I looked over to my chums to see if they were having similar problems. No, they were OK. When the bartender came my way, I placed a palm against the right side of my face, pushing up the errant wad of hair. When he left I would try to take a sip from the shot glass, while holding my beard in place. My friends looked straight ahead, either trying not to laugh, or paralyzed with fear that the jig would soon be up. Push up beard, take a sip, place palm on face, watch out for the bartender. Repeat. This went on for a while, but drinking (along with mescaline) doesn’t help one’s alertness. Eventually, the bartender, bottle in hand, noticed my fake bear dangling an inch off of my face, gave me a quizzical look and…kept pouring.
We closed down the bar, then drove around town for hours. As the sun rose over the San Francisco Bay area, Tim repaired to his Dad’s house, I to mine, and because neither John nor I was tired, we sat up for hours, just talking. The mescalinehad worn off, the booze as well, and we were just two guys shooting the breeze.
The more John talked, the more it became apparent to me that this guy had a myriad of problems, mostly personality defects. He was confused, unsure about life in general and his life in particular.
As John talked, I thought, perhaps I can help this guy with his problems. Then, I had another thought. Now, I was still not a Christian, not by a long shot, but I had been glancing through the Bible. (To this day, it amazes me how powerful just one verse in the Bible can be.) Anyway, I remembered the verse that says,“Why do you look at the speck in your brother’s eye, but fail to notice the beam in your own eye?” I thought to myself, “how can I help John with his problems, when I have so many issues of my own?.” I couldn’t help anybody until I had my act together and in twenty years on the planet, that hadn’t happened or was likely to happen in the foreseeable future.

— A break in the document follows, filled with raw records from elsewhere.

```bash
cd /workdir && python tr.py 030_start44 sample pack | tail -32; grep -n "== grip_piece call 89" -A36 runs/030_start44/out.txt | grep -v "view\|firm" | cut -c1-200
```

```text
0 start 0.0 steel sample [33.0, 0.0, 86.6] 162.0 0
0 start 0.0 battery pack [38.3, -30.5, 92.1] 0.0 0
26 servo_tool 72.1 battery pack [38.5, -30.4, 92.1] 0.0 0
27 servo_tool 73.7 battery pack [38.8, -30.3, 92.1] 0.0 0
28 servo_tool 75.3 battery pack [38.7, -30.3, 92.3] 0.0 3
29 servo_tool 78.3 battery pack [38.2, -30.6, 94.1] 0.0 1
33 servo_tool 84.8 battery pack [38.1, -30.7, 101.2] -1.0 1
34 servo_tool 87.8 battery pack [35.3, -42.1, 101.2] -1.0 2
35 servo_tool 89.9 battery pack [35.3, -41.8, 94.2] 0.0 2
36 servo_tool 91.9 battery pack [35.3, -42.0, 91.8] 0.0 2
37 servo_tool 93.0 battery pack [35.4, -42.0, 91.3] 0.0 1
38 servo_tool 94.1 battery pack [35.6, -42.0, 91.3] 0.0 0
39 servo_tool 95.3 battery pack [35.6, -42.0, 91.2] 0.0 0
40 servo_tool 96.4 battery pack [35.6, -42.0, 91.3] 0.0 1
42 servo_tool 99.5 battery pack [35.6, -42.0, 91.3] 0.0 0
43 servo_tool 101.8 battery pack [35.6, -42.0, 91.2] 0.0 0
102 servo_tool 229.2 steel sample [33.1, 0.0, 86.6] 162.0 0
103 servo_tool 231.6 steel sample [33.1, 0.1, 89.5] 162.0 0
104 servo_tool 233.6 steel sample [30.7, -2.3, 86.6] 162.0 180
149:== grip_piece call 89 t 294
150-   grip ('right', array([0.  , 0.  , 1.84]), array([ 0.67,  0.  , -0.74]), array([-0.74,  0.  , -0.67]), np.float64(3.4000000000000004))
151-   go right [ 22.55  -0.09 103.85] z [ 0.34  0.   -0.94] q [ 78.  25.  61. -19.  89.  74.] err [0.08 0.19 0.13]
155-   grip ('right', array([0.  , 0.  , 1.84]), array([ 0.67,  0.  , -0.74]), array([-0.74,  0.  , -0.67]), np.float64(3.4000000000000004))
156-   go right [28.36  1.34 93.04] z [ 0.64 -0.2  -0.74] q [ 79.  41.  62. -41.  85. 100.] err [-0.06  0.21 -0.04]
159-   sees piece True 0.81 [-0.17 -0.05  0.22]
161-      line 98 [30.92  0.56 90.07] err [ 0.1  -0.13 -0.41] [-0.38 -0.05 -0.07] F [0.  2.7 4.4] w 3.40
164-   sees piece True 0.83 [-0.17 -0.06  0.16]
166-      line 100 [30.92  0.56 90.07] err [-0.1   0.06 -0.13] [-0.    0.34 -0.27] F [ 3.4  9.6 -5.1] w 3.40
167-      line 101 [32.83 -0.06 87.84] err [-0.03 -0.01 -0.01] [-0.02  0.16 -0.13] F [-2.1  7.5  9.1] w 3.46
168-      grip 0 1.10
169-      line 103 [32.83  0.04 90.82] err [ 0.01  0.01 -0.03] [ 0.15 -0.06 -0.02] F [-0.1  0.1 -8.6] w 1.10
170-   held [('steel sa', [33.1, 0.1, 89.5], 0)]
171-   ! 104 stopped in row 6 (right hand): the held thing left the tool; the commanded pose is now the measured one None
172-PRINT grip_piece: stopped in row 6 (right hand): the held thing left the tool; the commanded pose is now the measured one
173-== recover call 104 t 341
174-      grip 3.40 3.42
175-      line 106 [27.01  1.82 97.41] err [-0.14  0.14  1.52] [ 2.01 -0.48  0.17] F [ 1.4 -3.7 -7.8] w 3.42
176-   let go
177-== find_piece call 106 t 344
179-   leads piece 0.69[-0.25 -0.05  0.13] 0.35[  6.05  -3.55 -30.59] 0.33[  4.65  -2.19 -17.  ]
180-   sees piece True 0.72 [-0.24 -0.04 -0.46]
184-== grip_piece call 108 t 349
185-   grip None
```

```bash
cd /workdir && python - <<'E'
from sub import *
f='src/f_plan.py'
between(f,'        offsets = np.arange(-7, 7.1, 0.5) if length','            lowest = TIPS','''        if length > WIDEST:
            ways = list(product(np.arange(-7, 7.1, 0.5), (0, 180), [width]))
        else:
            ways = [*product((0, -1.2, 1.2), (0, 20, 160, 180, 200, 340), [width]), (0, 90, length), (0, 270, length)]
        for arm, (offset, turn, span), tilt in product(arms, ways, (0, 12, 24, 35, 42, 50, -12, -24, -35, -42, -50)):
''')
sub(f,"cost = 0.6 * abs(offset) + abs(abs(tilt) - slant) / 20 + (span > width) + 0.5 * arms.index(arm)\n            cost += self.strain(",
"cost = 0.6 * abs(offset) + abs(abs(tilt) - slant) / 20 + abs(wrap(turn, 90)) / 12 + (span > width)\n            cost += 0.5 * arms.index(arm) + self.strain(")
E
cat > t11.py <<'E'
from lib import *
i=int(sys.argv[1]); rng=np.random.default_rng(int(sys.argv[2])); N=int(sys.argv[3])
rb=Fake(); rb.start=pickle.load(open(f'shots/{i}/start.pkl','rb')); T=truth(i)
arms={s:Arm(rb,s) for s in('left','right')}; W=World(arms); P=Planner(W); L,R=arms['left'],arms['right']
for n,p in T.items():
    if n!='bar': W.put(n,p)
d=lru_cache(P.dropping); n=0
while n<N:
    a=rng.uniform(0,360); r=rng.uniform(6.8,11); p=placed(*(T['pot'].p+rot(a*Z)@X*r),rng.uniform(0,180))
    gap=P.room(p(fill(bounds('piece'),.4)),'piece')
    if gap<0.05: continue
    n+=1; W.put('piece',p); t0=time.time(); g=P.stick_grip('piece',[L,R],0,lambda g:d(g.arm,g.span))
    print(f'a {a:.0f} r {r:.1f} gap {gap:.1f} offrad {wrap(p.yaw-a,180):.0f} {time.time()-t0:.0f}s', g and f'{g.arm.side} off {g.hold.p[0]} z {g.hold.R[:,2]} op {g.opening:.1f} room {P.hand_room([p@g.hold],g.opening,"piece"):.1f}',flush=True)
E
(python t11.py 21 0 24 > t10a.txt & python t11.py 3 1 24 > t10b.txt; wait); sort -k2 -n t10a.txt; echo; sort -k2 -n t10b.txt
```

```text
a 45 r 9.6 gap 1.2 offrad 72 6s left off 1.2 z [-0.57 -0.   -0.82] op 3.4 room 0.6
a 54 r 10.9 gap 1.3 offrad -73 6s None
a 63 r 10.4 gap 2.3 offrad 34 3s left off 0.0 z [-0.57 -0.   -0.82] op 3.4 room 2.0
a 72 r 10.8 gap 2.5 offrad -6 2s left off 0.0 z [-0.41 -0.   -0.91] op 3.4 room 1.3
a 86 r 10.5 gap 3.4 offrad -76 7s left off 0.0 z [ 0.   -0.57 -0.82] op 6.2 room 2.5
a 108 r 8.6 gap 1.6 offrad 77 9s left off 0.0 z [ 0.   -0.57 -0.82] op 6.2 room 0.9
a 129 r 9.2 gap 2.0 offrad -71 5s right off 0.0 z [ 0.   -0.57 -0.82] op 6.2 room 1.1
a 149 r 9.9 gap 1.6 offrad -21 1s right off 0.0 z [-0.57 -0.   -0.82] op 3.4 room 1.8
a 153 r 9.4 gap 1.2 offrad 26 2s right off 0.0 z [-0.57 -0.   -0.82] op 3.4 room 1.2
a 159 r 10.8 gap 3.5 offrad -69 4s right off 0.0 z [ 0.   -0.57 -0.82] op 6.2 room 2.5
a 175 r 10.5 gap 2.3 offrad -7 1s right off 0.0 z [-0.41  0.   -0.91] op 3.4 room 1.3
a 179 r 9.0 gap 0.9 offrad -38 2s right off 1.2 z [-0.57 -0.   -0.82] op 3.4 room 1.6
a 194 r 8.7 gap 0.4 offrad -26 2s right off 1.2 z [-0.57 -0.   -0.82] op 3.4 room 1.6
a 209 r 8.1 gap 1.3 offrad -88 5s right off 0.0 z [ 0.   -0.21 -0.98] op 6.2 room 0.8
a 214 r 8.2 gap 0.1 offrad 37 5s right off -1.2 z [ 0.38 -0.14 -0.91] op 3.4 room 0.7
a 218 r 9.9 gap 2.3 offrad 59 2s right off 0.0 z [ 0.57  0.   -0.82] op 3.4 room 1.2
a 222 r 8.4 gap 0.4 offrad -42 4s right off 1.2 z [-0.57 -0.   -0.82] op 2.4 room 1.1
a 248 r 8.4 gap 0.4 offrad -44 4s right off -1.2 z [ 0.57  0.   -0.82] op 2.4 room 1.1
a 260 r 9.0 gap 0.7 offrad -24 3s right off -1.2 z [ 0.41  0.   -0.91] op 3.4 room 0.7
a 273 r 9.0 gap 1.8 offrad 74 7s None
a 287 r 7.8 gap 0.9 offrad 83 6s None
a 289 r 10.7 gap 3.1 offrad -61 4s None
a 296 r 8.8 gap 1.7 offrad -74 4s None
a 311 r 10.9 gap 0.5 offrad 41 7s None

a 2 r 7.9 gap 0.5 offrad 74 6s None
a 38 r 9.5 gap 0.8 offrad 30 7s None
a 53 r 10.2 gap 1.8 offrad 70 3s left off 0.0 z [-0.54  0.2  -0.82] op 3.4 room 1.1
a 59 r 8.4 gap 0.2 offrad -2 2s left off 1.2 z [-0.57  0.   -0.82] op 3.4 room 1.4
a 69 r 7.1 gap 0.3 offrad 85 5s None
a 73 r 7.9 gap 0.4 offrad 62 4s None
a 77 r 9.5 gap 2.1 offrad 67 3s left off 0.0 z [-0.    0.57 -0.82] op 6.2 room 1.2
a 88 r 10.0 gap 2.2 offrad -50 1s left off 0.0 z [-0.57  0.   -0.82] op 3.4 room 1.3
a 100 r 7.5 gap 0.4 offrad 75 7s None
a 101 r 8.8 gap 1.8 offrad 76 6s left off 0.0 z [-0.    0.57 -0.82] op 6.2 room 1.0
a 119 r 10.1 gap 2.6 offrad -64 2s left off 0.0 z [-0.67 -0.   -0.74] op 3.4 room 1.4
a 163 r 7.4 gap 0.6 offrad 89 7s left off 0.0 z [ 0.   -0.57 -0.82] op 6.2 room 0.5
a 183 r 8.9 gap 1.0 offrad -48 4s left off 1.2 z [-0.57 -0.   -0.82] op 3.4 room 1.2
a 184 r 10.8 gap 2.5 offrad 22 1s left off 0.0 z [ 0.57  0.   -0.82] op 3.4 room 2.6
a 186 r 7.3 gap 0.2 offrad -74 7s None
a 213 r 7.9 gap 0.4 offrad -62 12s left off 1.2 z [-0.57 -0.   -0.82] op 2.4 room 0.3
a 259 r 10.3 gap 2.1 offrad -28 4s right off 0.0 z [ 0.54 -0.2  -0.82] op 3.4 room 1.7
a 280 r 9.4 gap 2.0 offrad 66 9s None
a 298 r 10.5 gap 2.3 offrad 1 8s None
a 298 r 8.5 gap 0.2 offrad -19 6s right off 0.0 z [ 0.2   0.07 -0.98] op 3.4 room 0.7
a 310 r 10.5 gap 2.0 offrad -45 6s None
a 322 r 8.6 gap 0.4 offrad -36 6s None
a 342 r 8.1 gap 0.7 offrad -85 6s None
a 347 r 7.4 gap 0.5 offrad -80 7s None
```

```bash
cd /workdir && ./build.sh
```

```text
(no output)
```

The only other Bible verse that I knew says, “Ask, and it shall be given you; seek, and ye shall find; knock, and it shall be opened unto you”. Maybe, the reason I was so ill equipped to help my friend, maybe the reason I had so many problems of my own, maybe that reason was because I had simply not asked for help.
As these thoughts tumbled through my brain, I had a revelation. I saw a fork in the road ahead. Turn left, and continue the way I had been going, the path of gullibility where my belief system was as fragile as a spider’s web. Or turn right and ask for help.Turn right and look to Jesus. Turn right into the life of light, and turn from the path of darkness.
While John was watching, I turned right. I turned to Jesus. I felt a heavy backpack filled with rocks fall from my shoulders and I began to weep. I was born again.